Administrator Managed Care Credentialing
I. Position Responsibilities
- Perform credentialing and re-credentialing applications for Health Plans and other payors according to plan specifications while keeping within company policies on content of the information disclosed
- Process, track and file credentialing applications within established standards and in a timely manner to meet Payor Plan specifications
- Familiarity with Online Portals such as Availity and Tricare and United, in addition work with Certified Verification Organizations (CVO’s) on regional credentialing
- Maintain up to date provider information stored in CAQH repositories for health plans to access to verify primary and secondary source documents
- Respond to information requests from payors for updated documentation or questions on recent credentialing submissions
- Verify that Credentialing Applications have been received and verify that credentialing applications have been approved in a 60 to 90 day time frame
- Update and distribute facility rosters of facilities as needed
- Maintain a facility database of all centers in PAM Health System with all up to date relevant ID information on each center including NPI and TID and Legal Names, etc.
- Communicate with facilities, legal, CBO, payors, and other third parties to secure needed information and documents for credentialing
- Upload contracts, amendments, and other payor documents in Cobblestone Contract Management System as requested
- Train new Managed Care employees on Cobblestone use
- Admin for Dept of Labor Office of Workers Comp Programs in all registered facilities and process requests for access to facility specific portals
- Register and maintain files for facilities to remain in-network with DOL OWCP
- Update and distribute DOL OWCP roster as needed
- Distribute phone and email contract requests to the appropriate Regional Managed Care Director for Follow-up
- Collaborate with the PAM legal dept. what we are able to provide on Ownership Disclosure Forms for Health Plans
- Collaborate with PAM Health Risk Manager on maintaining a database of Malpractice and Liability Lawsuits
- Handle all aspects of Voyages Behavioral Health Credentialing in the two new Psychiatric centers in Texas
- Monitor and Managed the “Managed Care Credentialing” email box for recredentialing notices that went to PAM Facilities
II. Customer Service
- Maintains the highest level of customer service via courtesy, compassion and positive communication.
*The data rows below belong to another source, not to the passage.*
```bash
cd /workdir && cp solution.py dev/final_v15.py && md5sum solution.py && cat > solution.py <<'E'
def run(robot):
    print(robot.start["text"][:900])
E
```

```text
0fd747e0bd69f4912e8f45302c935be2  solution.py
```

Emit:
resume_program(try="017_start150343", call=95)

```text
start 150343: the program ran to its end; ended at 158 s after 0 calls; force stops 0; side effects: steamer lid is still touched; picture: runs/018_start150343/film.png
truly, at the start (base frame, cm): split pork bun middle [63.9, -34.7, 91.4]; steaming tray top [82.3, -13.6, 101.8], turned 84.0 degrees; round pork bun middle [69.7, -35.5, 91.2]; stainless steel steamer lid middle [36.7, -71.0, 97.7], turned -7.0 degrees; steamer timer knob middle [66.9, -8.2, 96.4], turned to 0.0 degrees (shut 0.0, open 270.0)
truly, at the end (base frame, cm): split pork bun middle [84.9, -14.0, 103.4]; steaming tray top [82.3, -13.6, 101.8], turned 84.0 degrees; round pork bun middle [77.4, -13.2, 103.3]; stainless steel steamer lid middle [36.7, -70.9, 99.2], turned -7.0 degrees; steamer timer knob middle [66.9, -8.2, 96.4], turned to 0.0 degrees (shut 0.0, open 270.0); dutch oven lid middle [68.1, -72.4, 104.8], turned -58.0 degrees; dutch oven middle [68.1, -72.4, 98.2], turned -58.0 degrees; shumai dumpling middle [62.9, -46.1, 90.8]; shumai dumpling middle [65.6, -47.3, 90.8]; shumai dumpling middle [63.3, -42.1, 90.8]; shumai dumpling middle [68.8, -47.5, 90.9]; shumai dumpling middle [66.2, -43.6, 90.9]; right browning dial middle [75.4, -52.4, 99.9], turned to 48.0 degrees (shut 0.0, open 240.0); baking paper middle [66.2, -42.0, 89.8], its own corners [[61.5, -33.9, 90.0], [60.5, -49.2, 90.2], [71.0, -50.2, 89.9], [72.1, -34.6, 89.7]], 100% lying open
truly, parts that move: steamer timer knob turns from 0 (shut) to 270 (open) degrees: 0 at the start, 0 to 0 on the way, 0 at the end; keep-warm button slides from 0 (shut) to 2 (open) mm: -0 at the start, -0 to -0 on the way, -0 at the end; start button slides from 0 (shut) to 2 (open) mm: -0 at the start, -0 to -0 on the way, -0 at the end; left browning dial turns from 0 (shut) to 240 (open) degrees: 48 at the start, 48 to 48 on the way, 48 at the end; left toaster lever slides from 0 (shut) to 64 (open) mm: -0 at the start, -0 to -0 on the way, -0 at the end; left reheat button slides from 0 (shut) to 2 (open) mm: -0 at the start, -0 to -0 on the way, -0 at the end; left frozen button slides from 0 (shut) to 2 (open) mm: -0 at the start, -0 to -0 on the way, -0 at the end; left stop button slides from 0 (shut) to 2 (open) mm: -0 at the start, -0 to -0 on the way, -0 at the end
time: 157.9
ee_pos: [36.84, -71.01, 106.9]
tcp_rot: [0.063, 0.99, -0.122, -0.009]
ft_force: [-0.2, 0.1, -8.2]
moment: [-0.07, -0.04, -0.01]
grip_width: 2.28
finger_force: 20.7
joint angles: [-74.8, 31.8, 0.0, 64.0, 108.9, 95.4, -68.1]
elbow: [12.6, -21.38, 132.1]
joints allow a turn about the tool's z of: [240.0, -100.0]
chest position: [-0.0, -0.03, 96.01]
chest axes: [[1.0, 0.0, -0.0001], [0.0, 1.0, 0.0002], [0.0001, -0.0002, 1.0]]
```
- Promote communication and follow-up with internal and external stakeholders
- Is sensitive to meeting deadlines for Credentialing documentation from Health Plans
- Promotes the mission and vision of PAM Health within the work environment and the community.
- Respects dignity and confidentiality by adherence to all applicable policies and procedures.
III. Health and Safety
- Works in a manner that promotes safety; wears clothing appropriate to the performance of the job.
- Participates in OSHA required training.
- Follows universal precautions as appropriate for position; complies with Employee Health requirements for continued employment.
- Reports unsafe practices to management.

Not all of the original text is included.